Quando eu falo em “reparar de forma efetiva”, quero dizer: observar o dano que aconteceu e o que você pode fazer para reparar ESSE dano. Vamos pensar num exemplo baseado em fatos reais: eu deveria ter escrito para este blog no dia 27/08. Se você sair daqui agora e olhar o feed do blog, verá que não houve nenhuma publicação nesse dia. O que aconteceu? Simplesmente esqueci que era a minha vez de publicar. Fico com um pouco de vergonha de escrever isso agora e, ao mesmo tempo, uma das minhas missões como ser humano e psicóloga é normalizar errar.
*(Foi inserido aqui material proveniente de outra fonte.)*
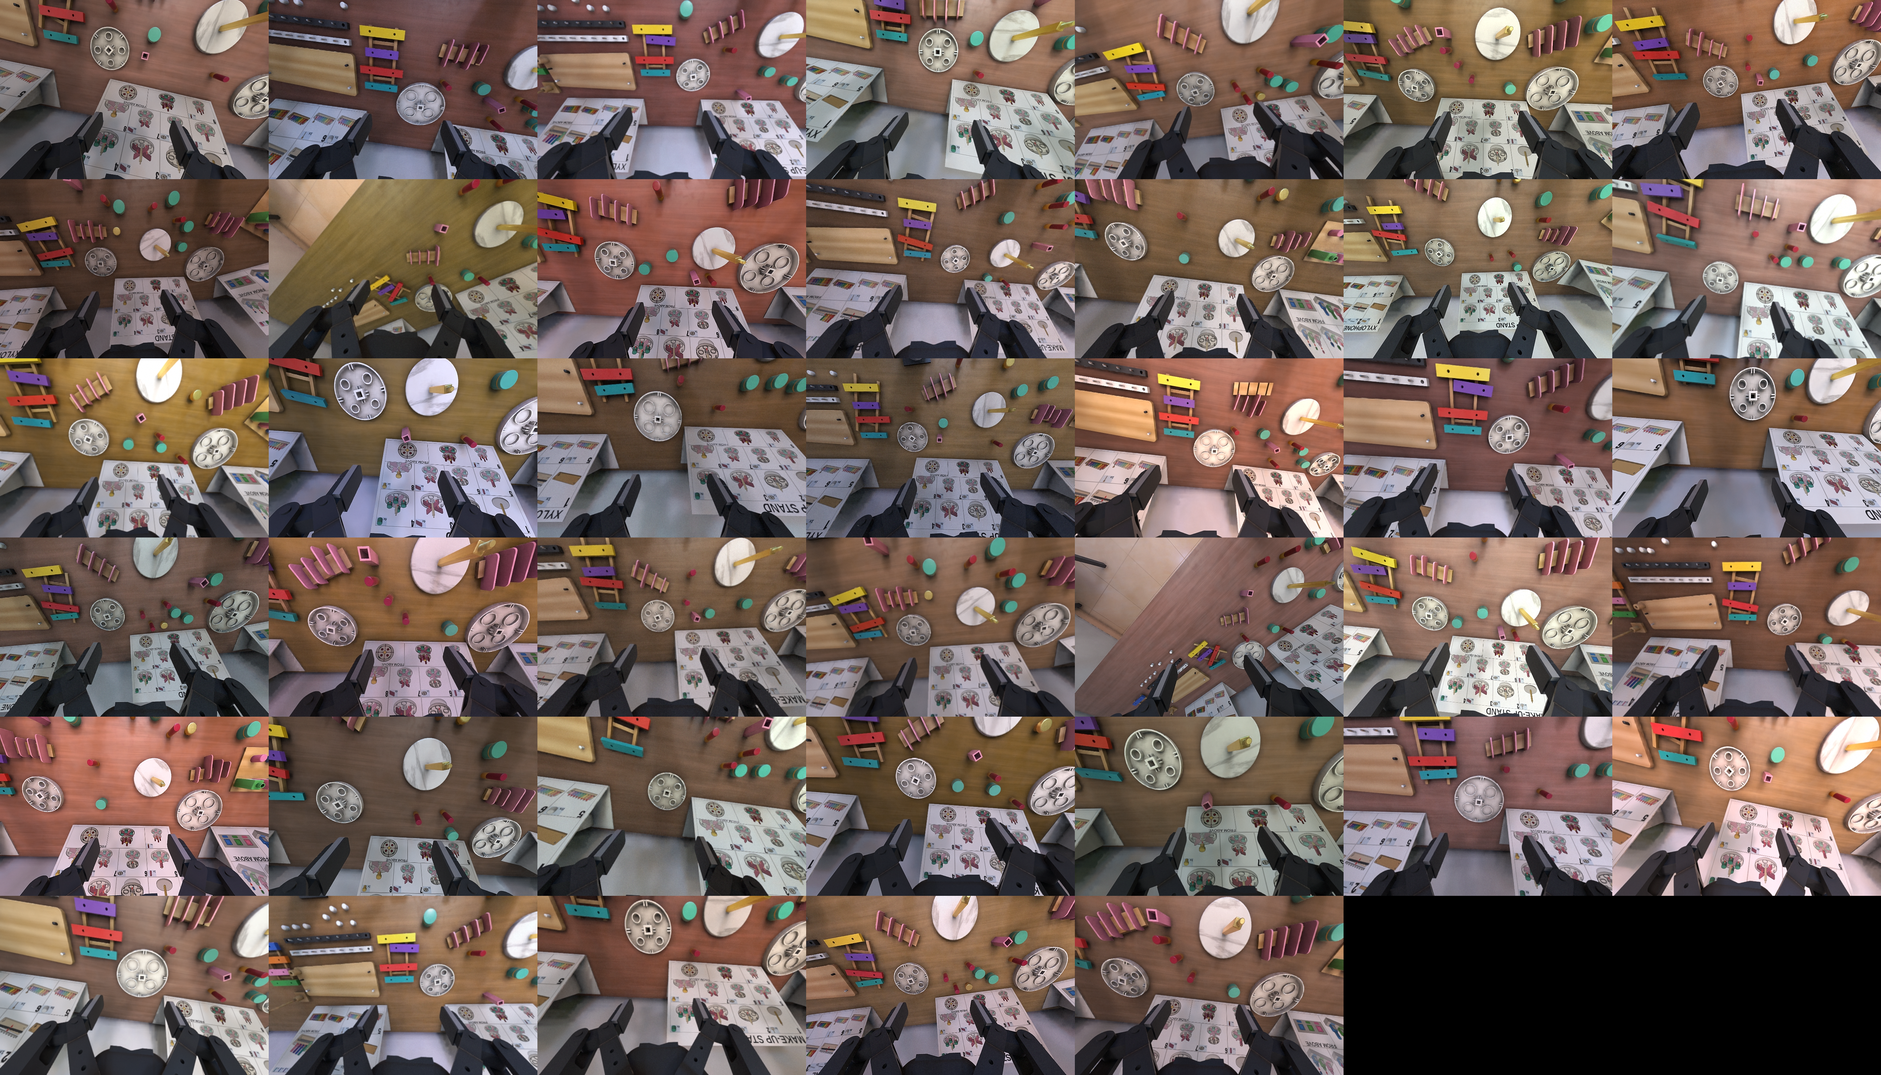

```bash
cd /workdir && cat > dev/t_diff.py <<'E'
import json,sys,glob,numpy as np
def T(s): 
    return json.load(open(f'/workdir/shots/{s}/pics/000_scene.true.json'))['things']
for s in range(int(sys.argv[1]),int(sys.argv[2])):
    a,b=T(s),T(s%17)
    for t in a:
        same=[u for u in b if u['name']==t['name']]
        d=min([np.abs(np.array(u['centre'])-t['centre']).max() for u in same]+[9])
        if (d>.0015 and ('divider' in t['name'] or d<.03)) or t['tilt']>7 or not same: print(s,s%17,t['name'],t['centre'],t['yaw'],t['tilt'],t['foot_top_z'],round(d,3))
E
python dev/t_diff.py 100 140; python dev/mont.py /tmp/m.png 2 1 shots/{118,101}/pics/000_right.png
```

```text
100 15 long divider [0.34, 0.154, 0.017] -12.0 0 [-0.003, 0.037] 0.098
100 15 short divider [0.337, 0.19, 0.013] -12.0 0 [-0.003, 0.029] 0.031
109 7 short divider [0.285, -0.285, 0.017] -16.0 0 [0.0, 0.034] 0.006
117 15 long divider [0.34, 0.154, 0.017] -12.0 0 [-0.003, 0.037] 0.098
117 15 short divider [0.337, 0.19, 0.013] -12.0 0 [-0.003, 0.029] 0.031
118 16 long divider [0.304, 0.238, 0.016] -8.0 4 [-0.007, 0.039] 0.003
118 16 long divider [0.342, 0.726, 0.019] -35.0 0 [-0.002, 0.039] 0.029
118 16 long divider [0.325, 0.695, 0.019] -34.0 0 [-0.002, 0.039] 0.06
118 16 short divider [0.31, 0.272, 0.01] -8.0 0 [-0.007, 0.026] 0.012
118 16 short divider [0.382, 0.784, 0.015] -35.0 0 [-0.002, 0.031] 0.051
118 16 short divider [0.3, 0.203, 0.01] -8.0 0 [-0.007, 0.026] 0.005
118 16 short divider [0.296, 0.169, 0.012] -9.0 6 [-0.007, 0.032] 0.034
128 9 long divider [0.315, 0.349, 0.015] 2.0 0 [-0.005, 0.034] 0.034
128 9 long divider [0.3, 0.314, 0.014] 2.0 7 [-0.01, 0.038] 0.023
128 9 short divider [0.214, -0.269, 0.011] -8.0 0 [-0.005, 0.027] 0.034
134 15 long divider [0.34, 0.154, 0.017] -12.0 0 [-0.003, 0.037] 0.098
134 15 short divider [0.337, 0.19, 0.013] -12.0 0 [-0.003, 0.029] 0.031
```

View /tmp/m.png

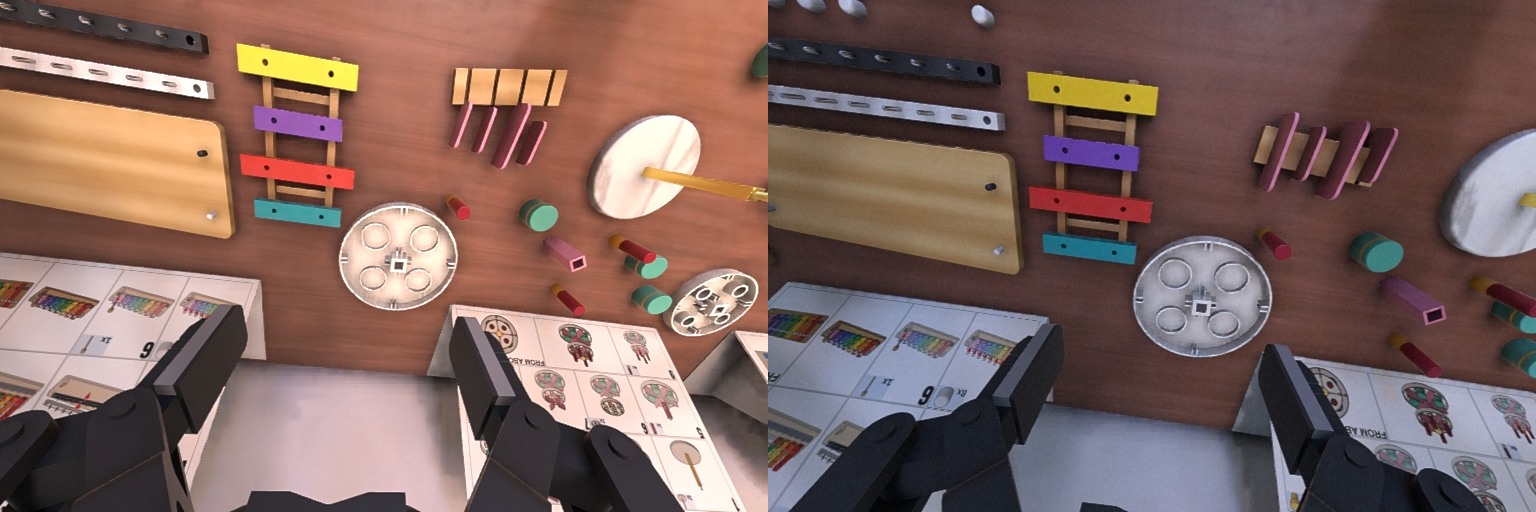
Apesar de não ser um erro muito grave (mas não se preocupe que eu cometo erros graves também), temos um compromisso em equipe de publicar semanalmente no nosso blog e é importante que cada membro dessa equipe colabore para que isso aconteça. O dano foi gerado, dia 27 não tivemos postagem.
Sinto vergonha e culpa de ter esquecido. Mas se meu impulso for me diminuir com meus colegas e me colocar de uma forma mais frágil do que eu realmente sou com comentários do tipo: “Meu Deus, eu sou uma pessoa horrível, vocês deveriam me mandar embora”, talvez o primeiro movimento deles possa ser me reassegurar: “não Mari, tu não é horrível, aconteceu, acontece com todo mundo” porque meus colegas são pessoas cuidadosas. Ainda assim, isso não repara o dano que ocorreu.
Agora, imagine que cada erro que eu cometesse, eu novamente fizesse esses comentários de auto-invalidação. Provavelmente duas coisas ocorreriam: (1) eu começaria a acreditar, cada vez mais, que eu realmente sou uma pessoa horrível e incapaz, e (2) meus colegas ficariam saturados de ter que me consolar cada vez que eu errasse. Na realidade, uma terceira coisa aconteceria também: meus erros seguiriam lá, porque dizer que eu sou uma pessoa horrível não muda a realidade do erro que aconteceu. Porque já aconteceu!
Portanto, reparar erros de forma efetiva é eu ter uma ação que busque minimizar o dano que foi gerado, nesse caso, não ter feito a postagem do blog.
Nessa semana, a colega que postaria no blog hoje estava sobrecarregada com aulas e comunicou à equipe que não conseguiria fazer o blog. Eu vi ali uma oportunidade de reparar o meu erro com a minha equipe e ajudar a minha colega, aliviando sua sobrecarga de tarefas.
Esse texto é um reparo ao meu erro. E você, como tem reparado os seus erros?
Referência:
Linehan, M. M. (2017). Treinamento de habilidades em DBT: manual de terapia comportamental dialética para o terapeuta. Artmed Editora.